Je soupçonne une autre raison en relation avec le contrôle que nous avons de notre vie. Comme vous l'avez peut-être découvert par votre expérience personnelle, nous ne pouvons pas apprécier l'incertitude si nous sentons que notre vie n'est pas sous contrôle. Ce n'est que lorsque la vie est sous contrôle – du moins en ce qui concerne des aspects importants comme la santé, les relations et la sécurité financière – que nous sommes capables d'apprécier l'incertitude.

Il s'ensuit donc qu'une façon de vous mettre dans une position où vous pouvez apprécier l'incertitude est de mettre votre propre vie sous contrôle en premier lieu. Une grande part de ceci peut impliquer ne pas avoir les yeux plus gros que le ventre. En particulier, il s'avère qu'il est extrêmement important de croire que vous avez assez de temps dans vos mains. La plupart d'entre nous menons une vie si frénétique et si agitée que nous manquons constamment de temps. Les résultats montrent que la perception de la rareté du temps est un destructeur majeur de bonheur.

Ironiquement, plus nous réussissons dans la vie, plus nous ressentons de pénurie de temps. Les résultats d'une étude récente aident à comprendre pourquoi. Les chercheurs ont demandé aux participants de jouer le rôle de consultants. Alors qu'un groupe d'étudiants était payé 15 cents par minute pour son temps, l'autre moitié a reçu 1,50 $. Plus tard, une fois le projet terminé, on a demandé à ces étudiants à quel point ils avaient été stressés par rapport au temps – et ce sont les participants les mieux payés qui ont ressenti plus de pression.

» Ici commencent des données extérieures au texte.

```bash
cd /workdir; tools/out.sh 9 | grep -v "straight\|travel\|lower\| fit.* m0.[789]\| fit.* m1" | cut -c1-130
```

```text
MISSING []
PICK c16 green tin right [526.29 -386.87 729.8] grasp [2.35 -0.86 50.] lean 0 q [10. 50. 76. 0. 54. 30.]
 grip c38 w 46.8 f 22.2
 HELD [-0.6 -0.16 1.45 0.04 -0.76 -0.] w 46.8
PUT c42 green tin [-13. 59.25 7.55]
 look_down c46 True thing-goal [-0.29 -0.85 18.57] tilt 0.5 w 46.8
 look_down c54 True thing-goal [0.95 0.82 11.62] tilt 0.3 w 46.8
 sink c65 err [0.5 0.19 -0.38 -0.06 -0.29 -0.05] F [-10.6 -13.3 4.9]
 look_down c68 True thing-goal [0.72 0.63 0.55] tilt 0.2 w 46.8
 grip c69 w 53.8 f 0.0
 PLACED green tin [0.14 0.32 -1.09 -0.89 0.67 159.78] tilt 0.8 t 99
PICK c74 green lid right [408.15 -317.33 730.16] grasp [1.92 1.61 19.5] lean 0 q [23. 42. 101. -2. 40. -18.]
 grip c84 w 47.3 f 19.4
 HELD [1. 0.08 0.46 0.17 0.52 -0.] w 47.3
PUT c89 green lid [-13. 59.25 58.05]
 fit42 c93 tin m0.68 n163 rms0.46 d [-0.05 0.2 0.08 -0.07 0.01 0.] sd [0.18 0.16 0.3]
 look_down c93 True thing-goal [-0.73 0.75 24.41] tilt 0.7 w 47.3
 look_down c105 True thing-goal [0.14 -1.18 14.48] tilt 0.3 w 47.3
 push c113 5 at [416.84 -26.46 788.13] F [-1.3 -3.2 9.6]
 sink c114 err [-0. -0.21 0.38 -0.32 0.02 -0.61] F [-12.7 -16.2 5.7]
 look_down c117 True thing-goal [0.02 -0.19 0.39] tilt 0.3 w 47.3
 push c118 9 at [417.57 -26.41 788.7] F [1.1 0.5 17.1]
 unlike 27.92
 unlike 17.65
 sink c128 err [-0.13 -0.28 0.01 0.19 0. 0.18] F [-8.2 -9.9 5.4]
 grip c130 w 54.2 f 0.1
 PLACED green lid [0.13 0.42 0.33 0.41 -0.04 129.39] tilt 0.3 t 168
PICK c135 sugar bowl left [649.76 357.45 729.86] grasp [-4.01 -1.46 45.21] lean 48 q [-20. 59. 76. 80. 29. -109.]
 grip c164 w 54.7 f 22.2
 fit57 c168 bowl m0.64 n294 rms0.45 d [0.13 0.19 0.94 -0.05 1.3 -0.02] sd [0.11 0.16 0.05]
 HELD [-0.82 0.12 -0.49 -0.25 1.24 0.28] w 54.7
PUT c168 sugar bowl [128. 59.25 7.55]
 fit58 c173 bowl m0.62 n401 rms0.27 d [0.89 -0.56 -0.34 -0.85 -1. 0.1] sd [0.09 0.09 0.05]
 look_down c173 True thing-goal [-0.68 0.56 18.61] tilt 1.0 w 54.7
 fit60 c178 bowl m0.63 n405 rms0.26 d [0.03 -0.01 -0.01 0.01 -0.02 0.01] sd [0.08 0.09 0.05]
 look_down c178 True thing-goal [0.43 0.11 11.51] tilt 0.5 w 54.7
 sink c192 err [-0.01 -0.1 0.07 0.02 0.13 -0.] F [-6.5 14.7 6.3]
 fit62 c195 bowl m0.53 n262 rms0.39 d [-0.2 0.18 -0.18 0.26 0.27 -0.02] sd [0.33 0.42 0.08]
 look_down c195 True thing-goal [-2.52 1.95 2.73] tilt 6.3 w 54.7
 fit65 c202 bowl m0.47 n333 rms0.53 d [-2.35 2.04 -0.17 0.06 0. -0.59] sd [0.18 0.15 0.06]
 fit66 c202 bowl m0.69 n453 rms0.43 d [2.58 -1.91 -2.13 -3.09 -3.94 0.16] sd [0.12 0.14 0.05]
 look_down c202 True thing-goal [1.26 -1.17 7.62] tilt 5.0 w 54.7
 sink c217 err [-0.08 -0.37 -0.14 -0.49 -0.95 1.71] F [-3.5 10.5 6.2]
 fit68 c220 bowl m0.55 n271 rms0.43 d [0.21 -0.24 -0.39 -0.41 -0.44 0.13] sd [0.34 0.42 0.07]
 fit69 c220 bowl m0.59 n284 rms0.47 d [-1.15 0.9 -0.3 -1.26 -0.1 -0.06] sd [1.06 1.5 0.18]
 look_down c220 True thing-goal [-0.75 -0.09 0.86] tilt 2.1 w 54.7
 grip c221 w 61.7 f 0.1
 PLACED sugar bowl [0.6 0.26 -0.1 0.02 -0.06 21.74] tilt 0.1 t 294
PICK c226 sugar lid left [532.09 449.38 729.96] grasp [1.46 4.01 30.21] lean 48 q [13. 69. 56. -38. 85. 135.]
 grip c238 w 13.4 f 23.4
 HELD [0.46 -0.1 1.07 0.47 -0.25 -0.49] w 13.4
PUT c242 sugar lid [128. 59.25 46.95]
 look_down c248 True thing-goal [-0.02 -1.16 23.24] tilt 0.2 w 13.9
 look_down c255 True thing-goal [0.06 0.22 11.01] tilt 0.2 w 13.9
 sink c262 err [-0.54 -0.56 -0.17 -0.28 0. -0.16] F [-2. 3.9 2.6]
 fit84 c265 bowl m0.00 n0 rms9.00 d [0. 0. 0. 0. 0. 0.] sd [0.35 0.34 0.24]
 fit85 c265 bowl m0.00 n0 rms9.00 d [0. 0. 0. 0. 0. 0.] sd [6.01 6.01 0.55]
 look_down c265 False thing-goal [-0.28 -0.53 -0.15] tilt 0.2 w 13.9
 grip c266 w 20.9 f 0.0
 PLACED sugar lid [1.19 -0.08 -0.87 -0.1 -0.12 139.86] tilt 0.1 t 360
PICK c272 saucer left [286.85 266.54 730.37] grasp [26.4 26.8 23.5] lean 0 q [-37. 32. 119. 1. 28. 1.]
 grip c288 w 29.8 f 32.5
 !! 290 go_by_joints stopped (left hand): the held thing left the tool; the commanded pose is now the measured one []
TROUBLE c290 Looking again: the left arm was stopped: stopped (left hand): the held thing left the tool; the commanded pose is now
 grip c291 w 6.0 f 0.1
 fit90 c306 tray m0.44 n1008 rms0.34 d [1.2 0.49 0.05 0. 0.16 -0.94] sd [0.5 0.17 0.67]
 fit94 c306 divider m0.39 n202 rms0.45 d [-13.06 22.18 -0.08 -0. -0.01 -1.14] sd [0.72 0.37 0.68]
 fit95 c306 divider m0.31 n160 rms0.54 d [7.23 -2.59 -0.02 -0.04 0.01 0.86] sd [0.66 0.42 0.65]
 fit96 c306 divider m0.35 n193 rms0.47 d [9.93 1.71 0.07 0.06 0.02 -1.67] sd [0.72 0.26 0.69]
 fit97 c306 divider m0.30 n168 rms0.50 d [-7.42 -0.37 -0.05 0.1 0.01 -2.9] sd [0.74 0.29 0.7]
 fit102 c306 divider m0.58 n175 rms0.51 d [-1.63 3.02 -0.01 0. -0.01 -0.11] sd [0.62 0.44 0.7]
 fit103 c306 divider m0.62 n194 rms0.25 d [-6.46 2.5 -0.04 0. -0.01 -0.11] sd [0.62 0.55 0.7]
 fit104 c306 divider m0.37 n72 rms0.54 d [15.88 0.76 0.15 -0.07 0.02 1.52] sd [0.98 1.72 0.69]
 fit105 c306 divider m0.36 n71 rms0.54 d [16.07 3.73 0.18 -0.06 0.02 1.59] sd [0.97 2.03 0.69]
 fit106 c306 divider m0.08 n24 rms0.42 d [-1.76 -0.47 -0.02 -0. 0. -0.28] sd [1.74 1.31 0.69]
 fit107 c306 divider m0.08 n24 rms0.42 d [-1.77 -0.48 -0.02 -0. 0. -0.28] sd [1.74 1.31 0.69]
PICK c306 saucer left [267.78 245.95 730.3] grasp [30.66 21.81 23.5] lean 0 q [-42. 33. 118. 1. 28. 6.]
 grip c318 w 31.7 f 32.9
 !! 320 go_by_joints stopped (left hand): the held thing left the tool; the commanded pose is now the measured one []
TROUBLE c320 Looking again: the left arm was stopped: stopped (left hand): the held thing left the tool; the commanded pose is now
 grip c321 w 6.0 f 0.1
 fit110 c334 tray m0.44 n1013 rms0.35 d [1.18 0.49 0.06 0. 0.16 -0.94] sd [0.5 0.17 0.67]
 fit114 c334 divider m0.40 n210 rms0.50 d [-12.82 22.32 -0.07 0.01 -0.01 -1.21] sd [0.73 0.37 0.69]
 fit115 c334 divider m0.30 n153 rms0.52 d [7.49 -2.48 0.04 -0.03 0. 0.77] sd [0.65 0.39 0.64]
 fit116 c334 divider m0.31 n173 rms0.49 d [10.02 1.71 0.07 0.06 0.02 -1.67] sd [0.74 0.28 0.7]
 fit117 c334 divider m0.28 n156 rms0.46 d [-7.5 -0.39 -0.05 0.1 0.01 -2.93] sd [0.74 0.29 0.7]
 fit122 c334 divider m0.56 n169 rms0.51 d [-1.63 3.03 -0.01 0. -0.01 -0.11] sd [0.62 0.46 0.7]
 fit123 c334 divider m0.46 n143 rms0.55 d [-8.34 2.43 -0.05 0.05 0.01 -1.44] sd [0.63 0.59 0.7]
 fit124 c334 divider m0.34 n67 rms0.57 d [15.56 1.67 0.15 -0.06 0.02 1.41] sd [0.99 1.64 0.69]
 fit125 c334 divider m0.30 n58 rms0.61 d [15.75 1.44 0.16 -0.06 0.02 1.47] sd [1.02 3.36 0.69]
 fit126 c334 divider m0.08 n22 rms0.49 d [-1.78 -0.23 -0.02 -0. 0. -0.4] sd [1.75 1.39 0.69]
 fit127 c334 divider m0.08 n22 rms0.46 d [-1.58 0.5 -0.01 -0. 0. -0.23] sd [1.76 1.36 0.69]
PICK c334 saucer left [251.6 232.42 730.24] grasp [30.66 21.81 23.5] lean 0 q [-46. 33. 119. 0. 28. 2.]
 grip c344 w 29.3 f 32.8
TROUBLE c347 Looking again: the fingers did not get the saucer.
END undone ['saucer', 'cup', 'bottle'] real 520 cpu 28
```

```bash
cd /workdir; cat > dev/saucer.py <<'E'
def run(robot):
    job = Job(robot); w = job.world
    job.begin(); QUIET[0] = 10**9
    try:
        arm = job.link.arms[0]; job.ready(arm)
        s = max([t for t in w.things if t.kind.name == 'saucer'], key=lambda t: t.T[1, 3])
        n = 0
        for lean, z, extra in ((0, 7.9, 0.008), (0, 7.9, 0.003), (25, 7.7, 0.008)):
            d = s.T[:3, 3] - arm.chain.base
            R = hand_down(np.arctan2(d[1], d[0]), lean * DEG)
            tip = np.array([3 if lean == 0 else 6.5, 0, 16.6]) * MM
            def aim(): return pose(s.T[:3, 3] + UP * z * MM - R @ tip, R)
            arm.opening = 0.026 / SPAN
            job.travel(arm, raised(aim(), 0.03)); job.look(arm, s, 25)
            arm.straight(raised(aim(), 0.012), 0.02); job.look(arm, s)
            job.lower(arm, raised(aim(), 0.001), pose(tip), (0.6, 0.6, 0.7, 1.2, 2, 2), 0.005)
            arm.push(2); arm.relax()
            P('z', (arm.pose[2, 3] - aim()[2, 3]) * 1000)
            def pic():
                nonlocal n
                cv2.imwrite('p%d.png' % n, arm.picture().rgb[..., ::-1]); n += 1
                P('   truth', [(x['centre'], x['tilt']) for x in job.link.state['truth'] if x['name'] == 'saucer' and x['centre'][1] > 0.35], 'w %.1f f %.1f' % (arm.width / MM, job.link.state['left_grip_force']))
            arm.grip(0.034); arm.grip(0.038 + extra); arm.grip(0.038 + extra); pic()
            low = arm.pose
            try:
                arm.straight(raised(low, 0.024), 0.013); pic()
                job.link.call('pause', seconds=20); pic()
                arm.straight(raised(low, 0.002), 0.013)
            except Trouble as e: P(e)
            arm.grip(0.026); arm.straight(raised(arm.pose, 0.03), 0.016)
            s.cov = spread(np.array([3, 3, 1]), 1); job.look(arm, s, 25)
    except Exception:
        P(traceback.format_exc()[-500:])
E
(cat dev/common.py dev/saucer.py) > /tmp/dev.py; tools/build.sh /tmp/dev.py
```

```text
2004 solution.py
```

Cela suggère qu'une façon de ressentir moins le manque de temps est de réduire l'importance de  l'argent que vous gagnez au travail. Ou au moins renoncer à calculer votre taux de salaire horaire. Une autre approche, quelque peu contre-intuitive, consiste à s'engager dans un service social ; les résultats montrent que ceux qui se portent volontaires pour aider les autres ont tendance à ressentir plus d'abondance de temps. Une autre façon d'atténuer les perceptions du manque de temps est au travers de la crainte. Les expériences montrent que l'exposition à des images impressionnantes – baleines, chutes d'eau, etc. – ralentit la perception du temps, conduisant à l'impression que vous en disposez plus.

Toutes ces approches devraient, au moins en théorie, renforcer l'appréciation de l'incertitude et contribuer ainsi à en atténuer le désir de contrôle. Mais de toutes les façons d'atténuer le désir de contrôle, celle qui a peut-être le meilleur potentiel est d'en prendre le contrôle de soi-même. Prendre le contrôle interne signifie garder les clés de votre bonheur entre vos mains. Cela signifie ne jamais blâmer quelqu'un d'autre pour son malheur. Cela signifie bien manger, faire de l'exercice et mieux dormir.

Nous ne pouvons pas contrôler les sentiments et les décisions des autres, mais nous pouvons assumer la responsabilité de notre propre bien-être.